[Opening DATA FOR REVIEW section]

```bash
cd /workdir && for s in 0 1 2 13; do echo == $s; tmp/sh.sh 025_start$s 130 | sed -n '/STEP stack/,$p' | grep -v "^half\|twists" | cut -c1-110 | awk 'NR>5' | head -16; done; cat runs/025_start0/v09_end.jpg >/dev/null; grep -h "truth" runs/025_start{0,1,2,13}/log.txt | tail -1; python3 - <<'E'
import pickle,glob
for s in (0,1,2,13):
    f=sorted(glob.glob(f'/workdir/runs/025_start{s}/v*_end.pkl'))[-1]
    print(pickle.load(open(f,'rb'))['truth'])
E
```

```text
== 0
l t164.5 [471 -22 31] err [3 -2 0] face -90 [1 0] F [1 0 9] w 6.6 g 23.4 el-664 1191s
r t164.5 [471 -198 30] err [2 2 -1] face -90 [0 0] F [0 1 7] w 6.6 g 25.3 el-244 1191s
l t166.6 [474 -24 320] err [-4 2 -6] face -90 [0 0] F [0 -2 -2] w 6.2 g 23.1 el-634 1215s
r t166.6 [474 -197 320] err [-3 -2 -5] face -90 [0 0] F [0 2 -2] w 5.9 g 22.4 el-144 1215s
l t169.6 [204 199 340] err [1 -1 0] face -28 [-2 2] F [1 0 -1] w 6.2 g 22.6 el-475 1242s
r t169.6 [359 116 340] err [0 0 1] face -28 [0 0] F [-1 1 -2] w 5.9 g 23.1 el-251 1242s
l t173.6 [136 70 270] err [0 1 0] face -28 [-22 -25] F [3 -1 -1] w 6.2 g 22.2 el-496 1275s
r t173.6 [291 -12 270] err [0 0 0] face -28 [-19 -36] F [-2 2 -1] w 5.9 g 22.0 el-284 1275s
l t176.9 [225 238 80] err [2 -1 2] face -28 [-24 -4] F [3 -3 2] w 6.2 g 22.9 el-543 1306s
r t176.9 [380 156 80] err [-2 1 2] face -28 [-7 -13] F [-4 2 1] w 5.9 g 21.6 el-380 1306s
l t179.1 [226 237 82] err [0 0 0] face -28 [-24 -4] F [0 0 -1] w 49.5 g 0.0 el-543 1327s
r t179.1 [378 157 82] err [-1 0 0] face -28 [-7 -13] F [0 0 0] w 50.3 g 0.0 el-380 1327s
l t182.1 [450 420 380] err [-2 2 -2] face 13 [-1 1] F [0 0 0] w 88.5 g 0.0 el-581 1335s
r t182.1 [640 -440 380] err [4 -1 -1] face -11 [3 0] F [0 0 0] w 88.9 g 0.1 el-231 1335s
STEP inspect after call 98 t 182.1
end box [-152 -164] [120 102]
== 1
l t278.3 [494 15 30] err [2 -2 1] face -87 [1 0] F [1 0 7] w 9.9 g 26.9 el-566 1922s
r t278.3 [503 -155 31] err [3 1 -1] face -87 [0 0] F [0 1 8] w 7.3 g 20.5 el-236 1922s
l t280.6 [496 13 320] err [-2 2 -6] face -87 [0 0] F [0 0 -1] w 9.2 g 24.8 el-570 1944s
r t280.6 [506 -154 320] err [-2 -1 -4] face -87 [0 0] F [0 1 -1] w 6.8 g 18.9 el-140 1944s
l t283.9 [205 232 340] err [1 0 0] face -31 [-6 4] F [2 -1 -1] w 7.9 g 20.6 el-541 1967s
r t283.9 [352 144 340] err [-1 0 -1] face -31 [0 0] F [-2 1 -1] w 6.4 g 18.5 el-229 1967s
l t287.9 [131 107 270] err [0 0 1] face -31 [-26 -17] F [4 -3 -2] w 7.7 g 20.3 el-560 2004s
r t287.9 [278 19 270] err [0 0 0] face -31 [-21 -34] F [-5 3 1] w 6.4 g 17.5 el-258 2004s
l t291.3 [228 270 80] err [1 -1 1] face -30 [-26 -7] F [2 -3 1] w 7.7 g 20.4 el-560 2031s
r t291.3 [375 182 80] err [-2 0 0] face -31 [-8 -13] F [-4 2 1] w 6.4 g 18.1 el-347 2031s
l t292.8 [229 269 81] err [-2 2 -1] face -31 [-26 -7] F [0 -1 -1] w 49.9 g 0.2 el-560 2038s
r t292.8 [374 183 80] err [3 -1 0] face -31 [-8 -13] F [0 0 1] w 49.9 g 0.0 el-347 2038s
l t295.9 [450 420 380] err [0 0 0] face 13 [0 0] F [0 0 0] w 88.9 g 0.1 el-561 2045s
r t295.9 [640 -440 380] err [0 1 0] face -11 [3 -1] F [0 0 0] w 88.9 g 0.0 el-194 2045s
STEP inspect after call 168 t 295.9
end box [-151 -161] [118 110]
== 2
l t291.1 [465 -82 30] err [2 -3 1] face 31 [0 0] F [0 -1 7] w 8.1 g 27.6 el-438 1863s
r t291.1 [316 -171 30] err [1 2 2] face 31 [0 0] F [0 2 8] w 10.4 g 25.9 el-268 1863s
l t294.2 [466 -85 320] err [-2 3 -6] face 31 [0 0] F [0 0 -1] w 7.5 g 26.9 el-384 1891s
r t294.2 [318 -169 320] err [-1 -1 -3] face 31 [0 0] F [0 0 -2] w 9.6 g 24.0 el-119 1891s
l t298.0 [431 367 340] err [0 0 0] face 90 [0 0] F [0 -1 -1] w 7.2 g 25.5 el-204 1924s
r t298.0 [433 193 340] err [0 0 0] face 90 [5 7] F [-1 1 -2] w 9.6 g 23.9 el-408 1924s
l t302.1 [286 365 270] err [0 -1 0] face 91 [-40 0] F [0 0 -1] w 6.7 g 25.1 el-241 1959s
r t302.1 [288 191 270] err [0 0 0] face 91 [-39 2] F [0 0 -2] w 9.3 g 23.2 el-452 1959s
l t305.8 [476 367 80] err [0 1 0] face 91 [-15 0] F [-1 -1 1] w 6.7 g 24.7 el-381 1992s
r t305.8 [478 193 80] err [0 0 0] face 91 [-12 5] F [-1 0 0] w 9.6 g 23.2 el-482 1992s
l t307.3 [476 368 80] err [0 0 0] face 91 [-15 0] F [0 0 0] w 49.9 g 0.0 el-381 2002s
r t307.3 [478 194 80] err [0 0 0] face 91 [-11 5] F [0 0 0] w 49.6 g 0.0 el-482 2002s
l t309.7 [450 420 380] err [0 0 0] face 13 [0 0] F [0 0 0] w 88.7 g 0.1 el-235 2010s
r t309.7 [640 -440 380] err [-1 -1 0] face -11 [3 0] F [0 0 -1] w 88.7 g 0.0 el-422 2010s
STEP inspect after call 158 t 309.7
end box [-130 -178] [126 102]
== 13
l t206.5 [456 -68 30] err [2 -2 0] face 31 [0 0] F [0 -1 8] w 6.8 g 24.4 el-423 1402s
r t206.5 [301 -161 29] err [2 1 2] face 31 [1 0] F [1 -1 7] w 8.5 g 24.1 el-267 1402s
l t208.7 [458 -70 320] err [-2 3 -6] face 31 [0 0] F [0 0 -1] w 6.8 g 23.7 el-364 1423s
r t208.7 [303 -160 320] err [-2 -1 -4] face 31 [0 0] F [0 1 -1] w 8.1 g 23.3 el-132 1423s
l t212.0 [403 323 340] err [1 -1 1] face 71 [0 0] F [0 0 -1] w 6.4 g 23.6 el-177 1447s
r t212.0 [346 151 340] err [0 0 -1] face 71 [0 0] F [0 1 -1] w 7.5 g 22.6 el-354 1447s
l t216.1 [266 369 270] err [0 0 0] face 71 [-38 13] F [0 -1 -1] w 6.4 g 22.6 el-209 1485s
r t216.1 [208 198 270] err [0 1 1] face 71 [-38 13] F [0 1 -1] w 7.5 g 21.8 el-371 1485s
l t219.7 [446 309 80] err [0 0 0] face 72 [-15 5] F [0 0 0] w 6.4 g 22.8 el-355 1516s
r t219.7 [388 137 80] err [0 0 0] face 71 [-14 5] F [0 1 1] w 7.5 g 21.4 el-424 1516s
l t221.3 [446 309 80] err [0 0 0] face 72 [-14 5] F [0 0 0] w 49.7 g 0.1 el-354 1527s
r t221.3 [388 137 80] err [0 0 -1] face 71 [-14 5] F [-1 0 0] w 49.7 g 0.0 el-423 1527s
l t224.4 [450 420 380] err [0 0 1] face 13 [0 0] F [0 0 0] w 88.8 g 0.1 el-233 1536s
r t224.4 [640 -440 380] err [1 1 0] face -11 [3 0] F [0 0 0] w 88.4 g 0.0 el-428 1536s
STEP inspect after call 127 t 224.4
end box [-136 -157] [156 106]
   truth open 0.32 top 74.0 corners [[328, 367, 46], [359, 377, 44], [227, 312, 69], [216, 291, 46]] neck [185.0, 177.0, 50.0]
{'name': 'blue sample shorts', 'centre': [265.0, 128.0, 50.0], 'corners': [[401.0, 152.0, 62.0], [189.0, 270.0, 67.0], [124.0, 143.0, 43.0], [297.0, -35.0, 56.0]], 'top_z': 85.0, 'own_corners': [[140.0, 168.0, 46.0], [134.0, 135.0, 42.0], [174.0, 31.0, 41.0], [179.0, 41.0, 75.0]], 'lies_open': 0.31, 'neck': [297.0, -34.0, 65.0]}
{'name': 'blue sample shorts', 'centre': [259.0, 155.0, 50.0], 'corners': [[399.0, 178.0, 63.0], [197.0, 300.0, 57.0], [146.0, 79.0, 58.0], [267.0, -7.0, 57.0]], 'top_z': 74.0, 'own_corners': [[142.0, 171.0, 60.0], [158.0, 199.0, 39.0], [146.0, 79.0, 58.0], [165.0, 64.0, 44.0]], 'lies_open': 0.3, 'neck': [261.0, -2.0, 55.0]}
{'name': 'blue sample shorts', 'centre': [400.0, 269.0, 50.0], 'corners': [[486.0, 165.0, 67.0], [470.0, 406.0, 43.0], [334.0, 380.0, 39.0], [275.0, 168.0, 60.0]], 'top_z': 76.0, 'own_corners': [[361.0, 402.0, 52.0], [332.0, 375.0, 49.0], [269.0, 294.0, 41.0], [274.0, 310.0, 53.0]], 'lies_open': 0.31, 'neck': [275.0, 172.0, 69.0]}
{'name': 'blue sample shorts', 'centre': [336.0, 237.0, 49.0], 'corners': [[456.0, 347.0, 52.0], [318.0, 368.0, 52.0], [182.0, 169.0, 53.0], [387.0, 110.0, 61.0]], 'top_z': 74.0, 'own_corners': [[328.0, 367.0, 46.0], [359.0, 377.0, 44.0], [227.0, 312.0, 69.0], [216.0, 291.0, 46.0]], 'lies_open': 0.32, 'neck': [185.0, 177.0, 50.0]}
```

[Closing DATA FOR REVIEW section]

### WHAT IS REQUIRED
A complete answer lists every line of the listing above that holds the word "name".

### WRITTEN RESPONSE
{'name': 'blue sample shorts', 'centre': [265.0, 128.0, 50.0], 'corners': [[401.0, 152.0, 62.0], [189.0, 270.0, 67.0], [124.0, 143.0, 43.0], [297.0, -35.0, 56.0]], 'top_z': 85.0, 'own_corners': [[140.0, 168.0, 46.0], [134.0, 135.0, 42.0], [174.0, 31.0, 41.0], [179.0, 41.0, 75.0]], 'lies_open': 0.31, 'neck': [297.0, -34.0, 65.0]}
{'name': 'blue sample shorts', 'centre': [259.0, 155.0, 50.0], 'corners': [[399.0, 178.0, 63.0], [197.0, 300.0, 57.0], [146.0, 79.0, 58.0], [267.0, -7.0, 57.0]], 'top_z': 74.0, 'own_corners': [[142.0, 171.0, 60.0], [158.0, 199.0, 39.0], [146.0, 79.0, 58.0], [165.0, 64.0, 44.0]], 'lies_open': 0.3, 'neck': [261.0, -2.0, 55.0]}
{'name': 'blue sample shorts', 'centre': [400.0, 269.0, 50.0], 'corners': [[486.0, 165.0, 67.0], [470.0, 406.0, 43.0], [334.0, 380.0, 39.0], [275.0, 168.0, 60.0]], 'top_z': 76.0, 'own_corners': [[361.0, 402.0, 52.0], [332.0, 375.0, 49.0], [269.0, 294.0, 41.0], [274.0, 310.0, 53.0]], 'lies_open': 0.31, 'neck': [275.0, 172.0, 69.0]}
{'name': 'blue sample shorts', 'centre': [336.0, 237.0, 49.0], 'corners': [[456.0, 347.0, 52.0], [318.0, 368.0, 52.0], [182.0, 169.0, 53.0], [387.0, 110.0, 61.0]], 'top_z': 74.0, 'own_corners': [[328.0, 367.0, 46.0], [359.0, 377.0, 44.0], [227.0, 312.0, 69.0], [216.0, 291.0, 46.0]], 'lies_open': 0.32, 'neck': [185.0, 177.0, 50.0]}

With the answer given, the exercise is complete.